II. L’infirmation partielle et la recevabilité de l’action en revendication

A. La distinction opérée entre les deux actions

La cour d’appel distingue nettement la demande en contestation de l’assemblée générale des demandes tendant à la reconnaissance de la propriété des lots par prescription acquisitive. Elle souligne que ces dernières, malgré une rédaction maladroite du dispositif de l’assignation, s’analysent en une action en revendication et ne peuvent être confondues avec l’action en contestation. En effet, l’action en revendication est ouverte à toute personne qui se prétend propriétaire d’un bien, même si elle n’est pas inscrite au titre de propriété. Contrairement à l’action en contestation des délibérations, elle n’est pas réservée aux copropriétaires. La Cour de cassation a d’ailleurs affirmé que « le défendeur à une action en revendication et expulsion d’un bien immobilier a qualité pour opposer au demandeur la prescription acquisitive trentenaire au soutien de sa propre revendication de la propriété de ce bien » (Cass.
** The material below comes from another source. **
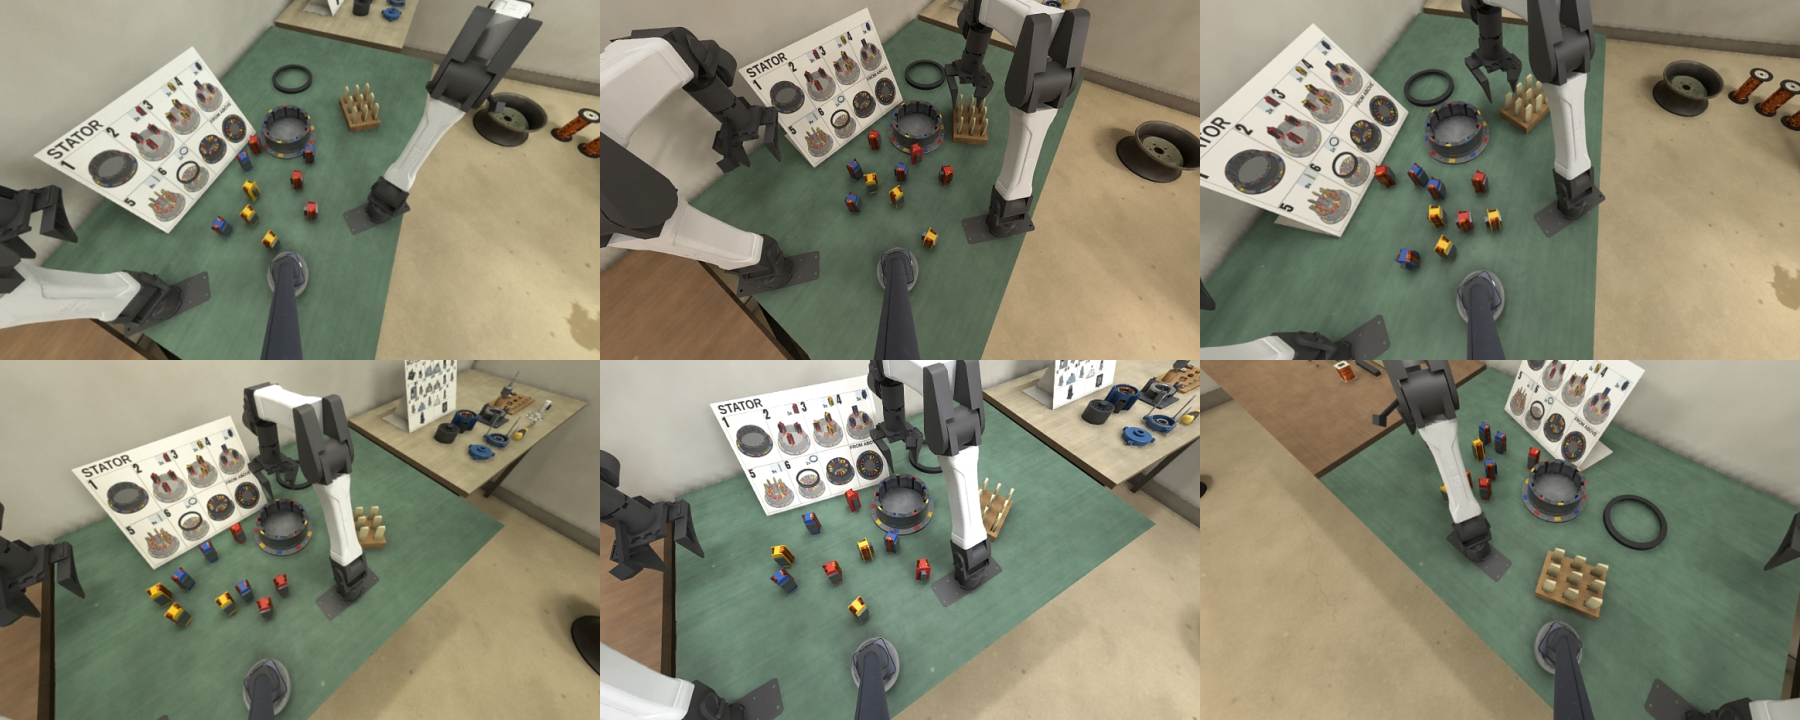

Troisième chambre civile, 19 juin 2025, n°24-10.896). Par analogie, le demandeur en revendication, bien que non copropriétaire, a qualité pour agir. La cour d’appel d’Aix-en-Provence applique ce principe en déclarant recevables les demandes en revendication de la société, indépendamment de sa qualité à l’égard de la copropriété.

B. La portée de la distinction pour le droit de la copropriété et la prescription acquisitive

Cette solution est importante car elle rappelle que la qualité de copropriétaire n’est pas une condition nécessaire pour agir en revendication de lots de copropriété. Un tiers peut donc, sur le fondement de la prescription acquisitive, demander la reconnaissance de son droit de propriété sur des lots, même s’il ne peut pas contester les décisions de l’assemblée générale. La cour d’appel, en infirmant l’ordonnance sur ce point, permet à l’action en revendication d’être examinée au fond. Cette distinction préserve l’équilibre entre la nécessaire sécurité juridique des décisions collectives de la copropriété et le droit de propriété individuelle. Elle évite qu’une personne qui se prétend propriétaire par usucapion soit privée de tout moyen d’action contre le syndicat, qui pourrait disposer des lots sans tenir compte de ses droits. La portée de l’arrêt est ainsi double : d’une part, il confirme le caractère strict de l’article 42 pour les actions en contestation ; d’autre part, il ouvre la voie à une revendication de propriété par prescription acquisitive, même en l’absence de qualité de copropriétaire, sous réserve que la preuve de l’usucapion soit rapportée.